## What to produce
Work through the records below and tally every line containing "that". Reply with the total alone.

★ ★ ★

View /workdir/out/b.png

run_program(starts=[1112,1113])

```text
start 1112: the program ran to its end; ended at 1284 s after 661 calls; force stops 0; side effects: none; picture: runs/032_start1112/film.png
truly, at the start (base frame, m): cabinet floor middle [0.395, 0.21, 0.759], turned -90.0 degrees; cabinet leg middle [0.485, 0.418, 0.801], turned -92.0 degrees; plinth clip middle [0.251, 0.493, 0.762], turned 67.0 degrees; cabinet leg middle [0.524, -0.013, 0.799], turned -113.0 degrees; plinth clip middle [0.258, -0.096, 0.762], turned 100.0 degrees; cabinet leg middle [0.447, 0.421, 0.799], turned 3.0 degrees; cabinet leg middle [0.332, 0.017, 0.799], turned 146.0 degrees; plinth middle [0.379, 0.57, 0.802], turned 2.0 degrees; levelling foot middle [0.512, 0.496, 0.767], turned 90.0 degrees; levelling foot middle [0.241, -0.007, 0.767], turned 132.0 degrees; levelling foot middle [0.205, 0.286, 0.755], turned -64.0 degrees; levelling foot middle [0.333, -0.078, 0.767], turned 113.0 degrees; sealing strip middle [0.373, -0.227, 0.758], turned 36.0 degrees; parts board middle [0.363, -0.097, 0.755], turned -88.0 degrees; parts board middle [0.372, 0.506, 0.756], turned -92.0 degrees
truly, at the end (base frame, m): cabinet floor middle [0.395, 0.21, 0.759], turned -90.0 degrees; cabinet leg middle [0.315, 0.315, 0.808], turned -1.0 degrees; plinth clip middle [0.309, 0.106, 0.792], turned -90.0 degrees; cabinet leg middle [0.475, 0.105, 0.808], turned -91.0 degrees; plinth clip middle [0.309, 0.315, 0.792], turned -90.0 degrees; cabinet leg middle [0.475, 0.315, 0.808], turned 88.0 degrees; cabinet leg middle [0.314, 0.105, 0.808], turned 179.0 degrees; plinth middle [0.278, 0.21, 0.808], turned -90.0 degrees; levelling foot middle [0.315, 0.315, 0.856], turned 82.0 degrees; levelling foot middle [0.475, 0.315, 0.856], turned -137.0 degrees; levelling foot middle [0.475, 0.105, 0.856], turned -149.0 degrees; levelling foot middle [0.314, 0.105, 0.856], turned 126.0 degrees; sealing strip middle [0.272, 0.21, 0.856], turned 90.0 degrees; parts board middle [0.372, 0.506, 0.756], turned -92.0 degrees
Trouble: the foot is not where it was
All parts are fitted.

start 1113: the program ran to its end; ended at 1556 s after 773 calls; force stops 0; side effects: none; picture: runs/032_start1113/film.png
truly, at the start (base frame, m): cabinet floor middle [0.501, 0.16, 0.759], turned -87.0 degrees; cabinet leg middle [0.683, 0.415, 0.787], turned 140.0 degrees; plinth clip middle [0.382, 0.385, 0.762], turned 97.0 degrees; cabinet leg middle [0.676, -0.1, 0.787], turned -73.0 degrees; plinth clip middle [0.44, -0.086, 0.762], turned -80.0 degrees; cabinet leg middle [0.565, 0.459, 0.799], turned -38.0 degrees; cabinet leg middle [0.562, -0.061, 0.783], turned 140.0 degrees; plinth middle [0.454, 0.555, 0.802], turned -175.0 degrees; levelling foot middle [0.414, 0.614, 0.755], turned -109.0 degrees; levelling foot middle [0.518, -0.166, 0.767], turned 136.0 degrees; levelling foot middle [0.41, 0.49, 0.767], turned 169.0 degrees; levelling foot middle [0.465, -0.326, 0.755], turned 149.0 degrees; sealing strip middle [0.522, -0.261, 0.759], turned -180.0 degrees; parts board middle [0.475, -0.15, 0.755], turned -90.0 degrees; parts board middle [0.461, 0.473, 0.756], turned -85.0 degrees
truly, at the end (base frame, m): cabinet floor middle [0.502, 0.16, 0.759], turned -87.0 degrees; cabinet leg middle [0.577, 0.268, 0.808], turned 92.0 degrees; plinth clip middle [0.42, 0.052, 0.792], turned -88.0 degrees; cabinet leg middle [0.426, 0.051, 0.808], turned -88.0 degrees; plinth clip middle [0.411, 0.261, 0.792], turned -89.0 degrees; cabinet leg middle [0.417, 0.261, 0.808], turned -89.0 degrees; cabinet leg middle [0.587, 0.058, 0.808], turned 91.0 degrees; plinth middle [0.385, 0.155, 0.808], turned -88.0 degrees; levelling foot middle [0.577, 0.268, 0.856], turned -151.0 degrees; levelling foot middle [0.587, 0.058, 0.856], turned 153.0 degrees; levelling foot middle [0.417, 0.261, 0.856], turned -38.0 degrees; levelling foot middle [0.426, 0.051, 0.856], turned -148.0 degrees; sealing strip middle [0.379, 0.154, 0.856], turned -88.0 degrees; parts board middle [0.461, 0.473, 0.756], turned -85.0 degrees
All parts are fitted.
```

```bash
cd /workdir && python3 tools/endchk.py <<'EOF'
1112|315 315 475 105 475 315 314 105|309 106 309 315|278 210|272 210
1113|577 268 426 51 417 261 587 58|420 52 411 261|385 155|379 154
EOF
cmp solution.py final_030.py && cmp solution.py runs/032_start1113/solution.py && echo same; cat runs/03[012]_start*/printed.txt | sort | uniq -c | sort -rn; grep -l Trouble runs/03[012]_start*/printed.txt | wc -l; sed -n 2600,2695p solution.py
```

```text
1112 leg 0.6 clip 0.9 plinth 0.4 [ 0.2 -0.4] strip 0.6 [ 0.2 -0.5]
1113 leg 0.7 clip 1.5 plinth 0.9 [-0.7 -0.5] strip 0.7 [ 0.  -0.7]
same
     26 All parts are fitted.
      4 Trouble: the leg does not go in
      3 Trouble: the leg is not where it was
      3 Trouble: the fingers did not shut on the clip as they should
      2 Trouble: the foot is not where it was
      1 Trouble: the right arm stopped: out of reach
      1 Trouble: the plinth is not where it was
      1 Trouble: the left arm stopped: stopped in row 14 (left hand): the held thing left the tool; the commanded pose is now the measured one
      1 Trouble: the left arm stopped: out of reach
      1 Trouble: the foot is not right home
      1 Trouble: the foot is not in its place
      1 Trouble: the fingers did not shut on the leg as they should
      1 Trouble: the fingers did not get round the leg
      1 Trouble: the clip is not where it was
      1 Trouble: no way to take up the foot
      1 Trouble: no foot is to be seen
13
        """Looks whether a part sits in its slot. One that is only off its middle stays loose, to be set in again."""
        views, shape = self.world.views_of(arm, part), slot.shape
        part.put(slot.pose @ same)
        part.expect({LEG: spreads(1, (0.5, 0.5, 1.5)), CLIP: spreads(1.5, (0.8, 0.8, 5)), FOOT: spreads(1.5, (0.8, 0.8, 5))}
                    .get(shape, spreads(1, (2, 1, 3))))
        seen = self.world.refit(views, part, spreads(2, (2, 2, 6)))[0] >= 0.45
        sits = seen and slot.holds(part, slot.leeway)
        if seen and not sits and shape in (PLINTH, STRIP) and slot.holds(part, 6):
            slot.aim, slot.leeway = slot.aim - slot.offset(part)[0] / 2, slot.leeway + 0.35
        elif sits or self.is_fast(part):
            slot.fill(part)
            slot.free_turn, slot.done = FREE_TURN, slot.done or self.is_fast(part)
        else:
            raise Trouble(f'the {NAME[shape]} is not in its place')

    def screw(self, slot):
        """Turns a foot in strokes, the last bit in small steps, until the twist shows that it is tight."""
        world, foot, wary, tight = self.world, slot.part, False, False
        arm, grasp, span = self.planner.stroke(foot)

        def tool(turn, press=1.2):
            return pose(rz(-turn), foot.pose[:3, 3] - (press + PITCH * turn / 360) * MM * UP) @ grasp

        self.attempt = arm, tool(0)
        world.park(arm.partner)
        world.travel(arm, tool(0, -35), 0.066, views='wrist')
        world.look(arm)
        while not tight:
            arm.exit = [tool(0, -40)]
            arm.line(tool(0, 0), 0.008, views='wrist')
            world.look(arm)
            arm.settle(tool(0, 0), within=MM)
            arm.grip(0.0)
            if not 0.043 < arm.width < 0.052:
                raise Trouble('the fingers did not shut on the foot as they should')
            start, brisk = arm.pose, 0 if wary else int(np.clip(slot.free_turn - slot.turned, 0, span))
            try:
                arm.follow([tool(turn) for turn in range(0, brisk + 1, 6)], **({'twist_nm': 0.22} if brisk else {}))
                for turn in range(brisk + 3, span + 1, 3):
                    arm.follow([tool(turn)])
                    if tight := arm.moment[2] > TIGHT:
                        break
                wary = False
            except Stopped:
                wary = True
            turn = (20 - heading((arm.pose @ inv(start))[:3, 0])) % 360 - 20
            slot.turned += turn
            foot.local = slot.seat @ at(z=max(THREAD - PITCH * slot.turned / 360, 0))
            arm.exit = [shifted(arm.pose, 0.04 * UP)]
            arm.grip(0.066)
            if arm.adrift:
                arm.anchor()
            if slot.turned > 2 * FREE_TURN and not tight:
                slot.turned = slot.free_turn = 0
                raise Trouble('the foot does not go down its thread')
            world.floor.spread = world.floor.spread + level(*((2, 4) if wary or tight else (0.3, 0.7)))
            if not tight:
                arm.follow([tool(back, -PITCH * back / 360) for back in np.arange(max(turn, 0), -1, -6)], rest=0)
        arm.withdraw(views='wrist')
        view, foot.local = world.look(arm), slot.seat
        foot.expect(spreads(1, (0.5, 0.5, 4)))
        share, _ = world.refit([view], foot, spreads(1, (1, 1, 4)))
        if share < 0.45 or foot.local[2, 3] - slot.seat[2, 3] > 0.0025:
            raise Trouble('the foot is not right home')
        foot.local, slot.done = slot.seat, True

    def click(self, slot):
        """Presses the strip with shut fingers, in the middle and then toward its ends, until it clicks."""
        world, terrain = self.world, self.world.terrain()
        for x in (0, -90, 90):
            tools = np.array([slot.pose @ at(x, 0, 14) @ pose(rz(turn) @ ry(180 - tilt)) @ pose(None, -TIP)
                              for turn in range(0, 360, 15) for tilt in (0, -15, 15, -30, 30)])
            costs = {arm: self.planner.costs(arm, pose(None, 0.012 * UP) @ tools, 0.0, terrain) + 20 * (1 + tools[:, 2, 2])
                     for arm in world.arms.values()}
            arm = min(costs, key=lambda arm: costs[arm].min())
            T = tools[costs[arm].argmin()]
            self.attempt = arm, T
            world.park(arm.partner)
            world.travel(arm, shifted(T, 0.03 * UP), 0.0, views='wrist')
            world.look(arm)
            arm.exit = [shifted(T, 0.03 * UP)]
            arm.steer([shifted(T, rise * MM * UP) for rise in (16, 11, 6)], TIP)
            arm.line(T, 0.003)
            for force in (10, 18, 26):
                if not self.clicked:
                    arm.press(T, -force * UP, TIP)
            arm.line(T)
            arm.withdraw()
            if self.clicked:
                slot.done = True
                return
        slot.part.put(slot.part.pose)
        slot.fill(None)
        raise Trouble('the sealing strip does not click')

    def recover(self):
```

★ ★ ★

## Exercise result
2